Las medidas protectoras de la unión conyugal (art. 172-179 CC) constituyen un régimen de urgencia destinado a organizar la vida separada de los cónyuges sin pronunciar el divorcio. El juez puede en particular atribuir el domicilio conyugal a uno de los cónyuges, fijar una contribución de manutención provisional, regular la custodia y el derecho de visita sobre los hijos, y autorizar la separación judicial de bienes. Estas medidas son provisionales y cesan en principio al adquirir firmeza el fallo de divorcio o si los cónyuges retoman la convivencia. Sin embargo, pueden solicitarse antes o durante el procedimiento de divorcio. En Ginebra, el Tribunal de primera instancia resuelve sobre las medidas protectoras; en el cantón de Vaud, es el Tribunal civil del distrito competente.
¿Cómo funciona el reparto del 2.º pilar en caso de divorcio?
Desde la revisión de 2017 (art. 122 ss CC; LFLP), los haberes de previsión profesional (LPP) acumulados durante el matrimonio se reparten por mitades entre los cónyuges, con independencia del régimen matrimonial.

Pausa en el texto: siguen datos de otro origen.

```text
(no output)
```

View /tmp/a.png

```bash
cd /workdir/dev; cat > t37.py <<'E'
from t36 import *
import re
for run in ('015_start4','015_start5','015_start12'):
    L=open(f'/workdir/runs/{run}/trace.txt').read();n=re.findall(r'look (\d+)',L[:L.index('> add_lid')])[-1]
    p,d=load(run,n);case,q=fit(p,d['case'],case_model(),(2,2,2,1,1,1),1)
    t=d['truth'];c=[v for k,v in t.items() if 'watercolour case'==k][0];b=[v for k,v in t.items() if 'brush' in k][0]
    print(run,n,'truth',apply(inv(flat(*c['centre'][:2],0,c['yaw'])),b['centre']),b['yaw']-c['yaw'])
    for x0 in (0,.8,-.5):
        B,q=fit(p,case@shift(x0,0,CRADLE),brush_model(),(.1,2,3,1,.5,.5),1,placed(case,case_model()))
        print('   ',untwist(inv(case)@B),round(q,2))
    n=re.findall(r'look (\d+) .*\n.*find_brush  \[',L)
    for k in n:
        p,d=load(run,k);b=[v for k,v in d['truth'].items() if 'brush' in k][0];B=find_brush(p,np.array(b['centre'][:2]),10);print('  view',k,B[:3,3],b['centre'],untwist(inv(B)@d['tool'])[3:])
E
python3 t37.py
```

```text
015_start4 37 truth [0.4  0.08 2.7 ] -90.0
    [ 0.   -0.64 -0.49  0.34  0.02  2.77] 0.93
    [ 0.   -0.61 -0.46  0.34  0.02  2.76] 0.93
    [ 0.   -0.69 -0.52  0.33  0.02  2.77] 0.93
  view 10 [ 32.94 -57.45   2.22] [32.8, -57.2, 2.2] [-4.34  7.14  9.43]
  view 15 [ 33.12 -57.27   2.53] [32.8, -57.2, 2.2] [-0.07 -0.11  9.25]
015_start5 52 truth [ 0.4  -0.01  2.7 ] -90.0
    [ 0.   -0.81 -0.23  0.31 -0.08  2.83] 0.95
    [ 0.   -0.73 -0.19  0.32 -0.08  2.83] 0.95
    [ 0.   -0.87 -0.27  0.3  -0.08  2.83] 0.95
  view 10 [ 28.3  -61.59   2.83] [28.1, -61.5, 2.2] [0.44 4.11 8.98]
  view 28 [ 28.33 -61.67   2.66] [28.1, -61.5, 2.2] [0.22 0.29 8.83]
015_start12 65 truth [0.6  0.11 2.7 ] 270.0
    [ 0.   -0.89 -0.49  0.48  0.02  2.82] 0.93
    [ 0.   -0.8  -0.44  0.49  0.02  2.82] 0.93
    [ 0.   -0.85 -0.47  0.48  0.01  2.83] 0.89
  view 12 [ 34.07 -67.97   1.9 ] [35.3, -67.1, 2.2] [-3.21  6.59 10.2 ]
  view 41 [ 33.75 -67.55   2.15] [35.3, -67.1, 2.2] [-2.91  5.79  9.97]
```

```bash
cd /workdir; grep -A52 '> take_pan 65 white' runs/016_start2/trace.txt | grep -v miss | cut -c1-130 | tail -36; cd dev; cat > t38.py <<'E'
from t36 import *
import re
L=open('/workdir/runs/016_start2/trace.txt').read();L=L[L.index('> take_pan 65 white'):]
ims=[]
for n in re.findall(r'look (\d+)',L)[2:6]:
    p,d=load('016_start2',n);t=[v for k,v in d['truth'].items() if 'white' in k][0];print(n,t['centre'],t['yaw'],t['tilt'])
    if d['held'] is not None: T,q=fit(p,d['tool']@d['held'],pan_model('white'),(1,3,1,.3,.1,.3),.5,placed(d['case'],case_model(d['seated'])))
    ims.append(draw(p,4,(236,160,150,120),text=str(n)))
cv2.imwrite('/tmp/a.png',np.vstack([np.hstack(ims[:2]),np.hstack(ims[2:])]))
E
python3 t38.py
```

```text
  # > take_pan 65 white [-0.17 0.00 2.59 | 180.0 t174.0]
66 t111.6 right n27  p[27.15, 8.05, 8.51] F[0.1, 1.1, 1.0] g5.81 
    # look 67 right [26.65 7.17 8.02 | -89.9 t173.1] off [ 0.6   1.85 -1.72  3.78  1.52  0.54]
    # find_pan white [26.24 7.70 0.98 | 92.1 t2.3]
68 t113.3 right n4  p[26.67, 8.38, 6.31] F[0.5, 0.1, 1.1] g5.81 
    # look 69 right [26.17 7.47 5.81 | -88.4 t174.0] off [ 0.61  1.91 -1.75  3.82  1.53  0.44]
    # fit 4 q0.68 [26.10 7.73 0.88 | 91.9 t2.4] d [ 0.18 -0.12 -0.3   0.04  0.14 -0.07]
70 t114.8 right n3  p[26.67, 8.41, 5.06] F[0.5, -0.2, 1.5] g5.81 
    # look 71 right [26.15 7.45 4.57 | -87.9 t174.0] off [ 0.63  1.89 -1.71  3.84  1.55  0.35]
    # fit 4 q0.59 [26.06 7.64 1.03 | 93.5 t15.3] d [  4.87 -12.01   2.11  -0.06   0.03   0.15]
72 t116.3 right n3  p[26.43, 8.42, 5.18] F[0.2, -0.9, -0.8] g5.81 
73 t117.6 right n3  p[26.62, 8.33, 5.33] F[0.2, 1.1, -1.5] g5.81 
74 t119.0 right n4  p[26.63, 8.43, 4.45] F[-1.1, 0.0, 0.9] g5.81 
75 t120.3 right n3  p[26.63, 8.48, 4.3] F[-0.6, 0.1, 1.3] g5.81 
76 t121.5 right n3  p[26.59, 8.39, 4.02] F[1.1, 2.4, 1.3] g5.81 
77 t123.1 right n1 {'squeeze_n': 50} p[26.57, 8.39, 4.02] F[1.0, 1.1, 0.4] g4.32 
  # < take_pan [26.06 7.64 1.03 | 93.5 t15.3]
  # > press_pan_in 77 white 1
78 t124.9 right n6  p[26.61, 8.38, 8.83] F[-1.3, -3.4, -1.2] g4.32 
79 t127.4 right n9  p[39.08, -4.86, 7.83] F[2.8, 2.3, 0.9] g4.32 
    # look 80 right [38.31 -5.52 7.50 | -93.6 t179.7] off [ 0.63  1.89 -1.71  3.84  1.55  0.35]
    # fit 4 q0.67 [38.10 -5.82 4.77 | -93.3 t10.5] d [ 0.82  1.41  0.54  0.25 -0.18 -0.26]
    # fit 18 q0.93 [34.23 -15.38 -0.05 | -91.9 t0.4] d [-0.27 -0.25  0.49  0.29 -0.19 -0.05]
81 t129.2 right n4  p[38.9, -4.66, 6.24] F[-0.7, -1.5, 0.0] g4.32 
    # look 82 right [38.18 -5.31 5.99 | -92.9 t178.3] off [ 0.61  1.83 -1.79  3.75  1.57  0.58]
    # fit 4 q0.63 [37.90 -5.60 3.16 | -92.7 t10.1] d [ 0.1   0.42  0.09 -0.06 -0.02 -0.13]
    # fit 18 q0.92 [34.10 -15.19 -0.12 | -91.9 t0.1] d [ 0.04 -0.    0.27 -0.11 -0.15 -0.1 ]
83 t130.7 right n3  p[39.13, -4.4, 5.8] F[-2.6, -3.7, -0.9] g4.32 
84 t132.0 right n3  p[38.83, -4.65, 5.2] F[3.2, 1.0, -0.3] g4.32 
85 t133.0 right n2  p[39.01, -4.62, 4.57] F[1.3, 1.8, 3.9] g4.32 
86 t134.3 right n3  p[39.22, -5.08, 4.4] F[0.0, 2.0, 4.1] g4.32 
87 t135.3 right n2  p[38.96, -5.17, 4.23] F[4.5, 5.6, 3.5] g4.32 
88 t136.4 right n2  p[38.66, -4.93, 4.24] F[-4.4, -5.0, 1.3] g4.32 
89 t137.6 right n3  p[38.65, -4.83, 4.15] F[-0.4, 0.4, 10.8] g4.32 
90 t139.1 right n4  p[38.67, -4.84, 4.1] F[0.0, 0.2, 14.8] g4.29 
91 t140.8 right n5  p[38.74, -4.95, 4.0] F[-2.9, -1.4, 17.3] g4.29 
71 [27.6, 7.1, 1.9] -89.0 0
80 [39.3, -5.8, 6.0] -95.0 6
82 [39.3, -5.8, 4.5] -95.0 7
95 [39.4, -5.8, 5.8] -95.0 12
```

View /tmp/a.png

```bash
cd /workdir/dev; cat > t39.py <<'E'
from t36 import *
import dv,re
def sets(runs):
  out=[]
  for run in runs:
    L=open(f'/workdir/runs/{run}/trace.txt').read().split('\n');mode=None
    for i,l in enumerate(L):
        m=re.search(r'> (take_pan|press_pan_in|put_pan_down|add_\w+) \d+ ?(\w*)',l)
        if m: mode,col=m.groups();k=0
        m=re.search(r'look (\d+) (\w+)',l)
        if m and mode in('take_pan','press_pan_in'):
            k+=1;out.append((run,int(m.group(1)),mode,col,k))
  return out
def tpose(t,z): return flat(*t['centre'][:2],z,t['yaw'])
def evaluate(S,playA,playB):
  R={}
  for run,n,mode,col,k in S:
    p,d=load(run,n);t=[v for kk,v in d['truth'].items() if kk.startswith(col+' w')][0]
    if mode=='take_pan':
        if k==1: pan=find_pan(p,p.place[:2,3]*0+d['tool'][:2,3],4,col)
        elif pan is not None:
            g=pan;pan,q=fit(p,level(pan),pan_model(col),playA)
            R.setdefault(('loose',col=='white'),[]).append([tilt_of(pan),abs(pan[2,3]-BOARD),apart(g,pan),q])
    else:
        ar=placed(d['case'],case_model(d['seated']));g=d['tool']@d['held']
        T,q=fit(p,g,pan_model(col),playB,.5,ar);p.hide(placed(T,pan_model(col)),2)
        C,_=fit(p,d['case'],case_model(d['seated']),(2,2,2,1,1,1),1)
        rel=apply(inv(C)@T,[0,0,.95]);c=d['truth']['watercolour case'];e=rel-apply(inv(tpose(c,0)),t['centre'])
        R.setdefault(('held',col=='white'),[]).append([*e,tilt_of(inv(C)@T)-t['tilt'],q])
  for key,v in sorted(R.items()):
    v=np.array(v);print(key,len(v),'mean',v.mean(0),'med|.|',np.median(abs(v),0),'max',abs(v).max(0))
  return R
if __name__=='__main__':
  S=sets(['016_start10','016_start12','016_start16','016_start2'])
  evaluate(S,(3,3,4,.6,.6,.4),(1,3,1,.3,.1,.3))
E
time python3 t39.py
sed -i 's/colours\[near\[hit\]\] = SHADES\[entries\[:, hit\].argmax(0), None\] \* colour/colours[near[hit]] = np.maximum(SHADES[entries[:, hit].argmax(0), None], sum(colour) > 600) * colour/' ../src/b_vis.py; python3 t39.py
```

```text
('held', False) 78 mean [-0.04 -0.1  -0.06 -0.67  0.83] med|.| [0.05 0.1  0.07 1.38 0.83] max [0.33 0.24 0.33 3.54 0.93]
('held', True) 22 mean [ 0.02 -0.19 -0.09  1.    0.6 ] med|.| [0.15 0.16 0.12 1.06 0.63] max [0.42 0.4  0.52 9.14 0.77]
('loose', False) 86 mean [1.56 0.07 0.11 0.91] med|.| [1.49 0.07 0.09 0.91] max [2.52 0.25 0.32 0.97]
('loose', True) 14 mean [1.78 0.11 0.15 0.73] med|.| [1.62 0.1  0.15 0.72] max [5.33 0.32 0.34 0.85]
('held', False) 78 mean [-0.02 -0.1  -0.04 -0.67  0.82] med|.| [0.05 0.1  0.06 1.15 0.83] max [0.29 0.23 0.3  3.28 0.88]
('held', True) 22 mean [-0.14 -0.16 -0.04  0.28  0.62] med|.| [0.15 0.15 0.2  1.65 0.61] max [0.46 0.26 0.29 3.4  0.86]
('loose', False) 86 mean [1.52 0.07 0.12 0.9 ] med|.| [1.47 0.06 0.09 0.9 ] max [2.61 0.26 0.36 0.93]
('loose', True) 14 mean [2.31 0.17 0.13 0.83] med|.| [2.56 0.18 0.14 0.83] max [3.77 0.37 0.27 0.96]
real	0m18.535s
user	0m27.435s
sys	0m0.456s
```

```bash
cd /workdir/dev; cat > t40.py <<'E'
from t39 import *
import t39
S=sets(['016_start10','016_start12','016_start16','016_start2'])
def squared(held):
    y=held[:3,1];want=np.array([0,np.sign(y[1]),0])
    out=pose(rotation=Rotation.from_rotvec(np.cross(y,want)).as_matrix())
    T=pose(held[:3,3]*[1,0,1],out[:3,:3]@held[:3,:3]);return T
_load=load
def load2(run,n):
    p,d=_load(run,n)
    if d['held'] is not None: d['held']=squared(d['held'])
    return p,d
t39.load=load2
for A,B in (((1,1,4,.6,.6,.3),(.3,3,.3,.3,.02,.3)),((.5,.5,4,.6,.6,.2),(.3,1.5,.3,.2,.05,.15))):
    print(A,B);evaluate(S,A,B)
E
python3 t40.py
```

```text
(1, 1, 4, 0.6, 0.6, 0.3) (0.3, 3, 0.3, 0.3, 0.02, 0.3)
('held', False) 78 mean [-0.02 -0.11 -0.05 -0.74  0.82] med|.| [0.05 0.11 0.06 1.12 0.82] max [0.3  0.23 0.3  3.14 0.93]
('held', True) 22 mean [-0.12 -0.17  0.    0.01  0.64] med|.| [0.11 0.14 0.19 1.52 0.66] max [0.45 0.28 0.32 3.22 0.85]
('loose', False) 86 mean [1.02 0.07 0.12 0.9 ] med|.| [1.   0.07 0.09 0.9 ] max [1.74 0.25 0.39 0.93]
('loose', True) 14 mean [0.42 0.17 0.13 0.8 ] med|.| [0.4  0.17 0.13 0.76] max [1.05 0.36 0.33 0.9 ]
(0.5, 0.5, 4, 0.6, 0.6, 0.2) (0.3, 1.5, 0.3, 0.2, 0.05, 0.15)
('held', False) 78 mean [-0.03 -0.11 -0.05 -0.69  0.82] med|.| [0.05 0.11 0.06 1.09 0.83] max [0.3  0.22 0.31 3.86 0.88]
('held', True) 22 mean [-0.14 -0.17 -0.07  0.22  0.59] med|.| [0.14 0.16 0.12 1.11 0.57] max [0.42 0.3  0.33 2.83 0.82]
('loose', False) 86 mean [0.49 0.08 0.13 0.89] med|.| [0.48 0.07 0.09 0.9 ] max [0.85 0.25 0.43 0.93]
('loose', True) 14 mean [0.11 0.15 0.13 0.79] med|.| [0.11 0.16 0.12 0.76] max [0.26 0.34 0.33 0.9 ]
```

El reparto afecta a las prestaciones de salida adquiridas entre la celebración del matrimonio y la introducción del procedimiento de divorcio. La transferencia se efectúa directamente entre instituciones de previsión, lo que garantiza que cada cónyuge conserve sus derechos en forma de previsión y no en efectivo. Son posibles excepciones por convenio homologado por el juez, en particular si ya ha sobrevenido un caso de previsión (invalidez o jubilación), o en compensación de otros haberes de valor equivalente.
¿Qué es la separación de cuerpos y en qué se diferencia del divorcio?
La separación de cuerpos (art. 117-119 CC) es un procedimiento que suspende el deber de convivencia sin disolver el matrimonio. Puede solicitarse conjunta o unilateralmente, por los mismos motivos que el divorcio. El juez regula los efectos de la separación de forma análoga al divorcio (custodia, manutención, uso del domicilio), pero los cónyuges permanecen casados: no pueden volver a casarse y subsiste el régimen matrimonial. La separación de cuerpos se elige a veces por razones religiosas, fiscales o para conservar derechos vinculados al matrimonio (cobertura de seguro, derechos sucesorios legales). Tras la separación de cuerpos, cada cónyuge puede solicitar unilateralmente su transformación en divorcio.
¿Cuánto dura un procedimiento de divorcio en Suiza?
La duración de un procedimiento de divorcio depende de su tipo y de la complejidad del expediente. Un divorcio por solicitud conjunta con convenio completo (art. 111 CC) puede homologarse en pocas semanas o meses según el tribunal y la carga de la jurisdicción. Un divorcio contencioso, con instrucción completa sobre los efectos accesorios (liquidación de un régimen matrimonial complejo, peritación sobre la custodia, pensión alimentaria impugnada), puede extenderse varios años, especialmente si se interponen recursos ante la cámara de apelación cantonal o el Tribunal Federal. Es por tanto importante intentar llegar a un acuerdo sobre el mayor número posible de puntos para limitar la duración y el coste del procedimiento.